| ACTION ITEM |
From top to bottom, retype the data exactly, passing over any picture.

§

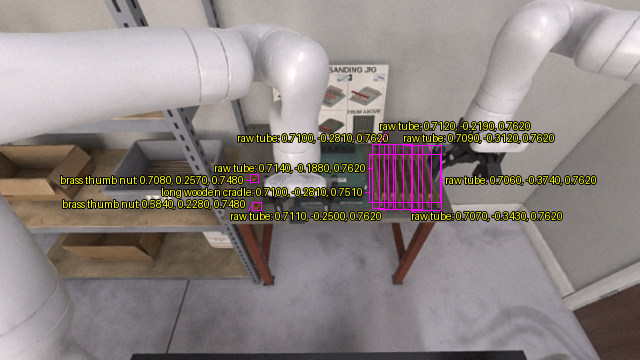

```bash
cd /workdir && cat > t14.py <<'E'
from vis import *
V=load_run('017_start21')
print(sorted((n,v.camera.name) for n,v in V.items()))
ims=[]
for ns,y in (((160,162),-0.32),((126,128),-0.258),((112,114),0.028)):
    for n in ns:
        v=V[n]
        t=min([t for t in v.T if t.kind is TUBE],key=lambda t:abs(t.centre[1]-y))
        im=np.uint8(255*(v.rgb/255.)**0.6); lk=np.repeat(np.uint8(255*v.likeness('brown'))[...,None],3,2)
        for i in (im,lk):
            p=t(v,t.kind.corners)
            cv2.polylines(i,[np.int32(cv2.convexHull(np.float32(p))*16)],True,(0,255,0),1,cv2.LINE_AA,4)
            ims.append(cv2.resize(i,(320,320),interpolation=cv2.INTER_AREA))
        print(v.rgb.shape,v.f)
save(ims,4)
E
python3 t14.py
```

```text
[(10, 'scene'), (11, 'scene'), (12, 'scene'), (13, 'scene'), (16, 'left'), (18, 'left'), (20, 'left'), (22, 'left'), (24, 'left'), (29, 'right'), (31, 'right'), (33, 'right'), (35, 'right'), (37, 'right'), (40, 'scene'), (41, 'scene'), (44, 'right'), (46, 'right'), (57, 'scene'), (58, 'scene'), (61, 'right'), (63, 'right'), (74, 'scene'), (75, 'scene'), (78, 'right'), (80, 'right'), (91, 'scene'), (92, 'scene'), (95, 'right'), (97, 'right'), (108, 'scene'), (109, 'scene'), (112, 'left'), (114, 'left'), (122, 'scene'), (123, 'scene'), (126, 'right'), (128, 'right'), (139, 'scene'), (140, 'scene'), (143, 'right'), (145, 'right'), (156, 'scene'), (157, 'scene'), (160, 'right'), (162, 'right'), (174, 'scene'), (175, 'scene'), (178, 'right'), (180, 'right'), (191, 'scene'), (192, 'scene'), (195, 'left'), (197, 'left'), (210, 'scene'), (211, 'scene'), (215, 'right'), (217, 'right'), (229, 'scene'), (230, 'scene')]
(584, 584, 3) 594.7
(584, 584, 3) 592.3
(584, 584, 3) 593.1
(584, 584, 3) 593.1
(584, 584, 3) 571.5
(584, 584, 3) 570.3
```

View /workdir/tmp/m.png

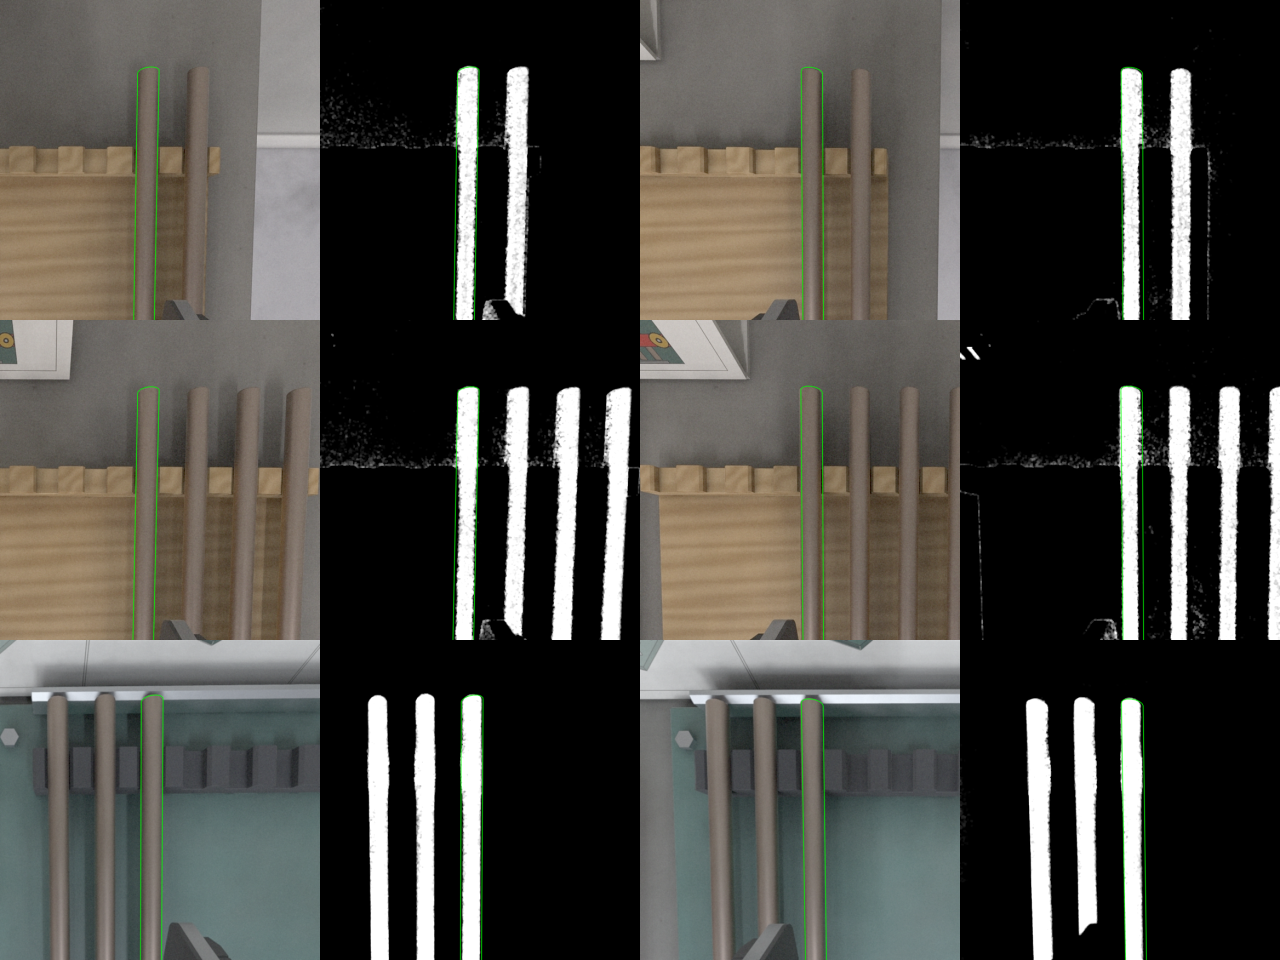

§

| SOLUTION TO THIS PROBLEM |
```bash
cd /workdir && cat > t14.py <<'E'
from vis import *
V=load_run('017_start21')
print(sorted((n,v.camera.name) for n,v in V.items()))
ims=[]
for ns,y in (((160,162),-0.32),((126,128),-0.258),((112,114),0.028)):
    for n in ns:
        v=V[n]
        t=min([t for t in v.T if t.kind is TUBE],key=lambda t:abs(t.centre[1]-y))
        im=np.uint8(255*(v.rgb/255.)**0.6); lk=np.repeat(np.uint8(255*v.likeness('brown'))[...,None],3,2)
        for i in (im,lk):
            p=t(v,t.kind.corners)
            cv2.polylines(i,[np.int32(cv2.convexHull(np.float32(p))*16)],True,(0,255,0),1,cv2.LINE_AA,4)
            ims.append(cv2.resize(i,(320,320),interpolation=cv2.INTER_AREA))
        print(v.rgb.shape,v.f)
save(ims,4)
E
python3 t14.py
```

```text
[(10, 'scene'), (11, 'scene'), (12, 'scene'), (13, 'scene'), (16, 'left'), (18, 'left'), (20, 'left'), (22, 'left'), (24, 'left'), (29, 'right'), (31, 'right'), (33, 'right'), (35, 'right'), (37, 'right'), (40, 'scene'), (41, 'scene'), (44, 'right'), (46, 'right'), (57, 'scene'), (58, 'scene'), (61, 'right'), (63, 'right'), (74, 'scene'), (75, 'scene'), (78, 'right'), (80, 'right'), (91, 'scene'), (92, 'scene'), (95, 'right'), (97, 'right'), (108, 'scene'), (109, 'scene'), (112, 'left'), (114, 'left'), (122, 'scene'), (123, 'scene'), (126, 'right'), (128, 'right'), (139, 'scene'), (140, 'scene'), (143, 'right'), (145, 'right'), (156, 'scene'), (157, 'scene'), (160, 'right'), (162, 'right'), (174, 'scene'), (175, 'scene'), (178, 'right'), (180, 'right'), (191, 'scene'), (192, 'scene'), (195, 'left'), (197, 'left'), (210, 'scene'), (211, 'scene'), (215, 'right'), (217, 'right'), (229, 'scene'), (230, 'scene')]
(584, 584, 3) 594.7
(584, 584, 3) 592.3
(584, 584, 3) 593.1
(584, 584, 3) 593.1
(584, 584, 3) 571.5
(584, 584, 3) 570.3
```

View /workdir/tmp/m.png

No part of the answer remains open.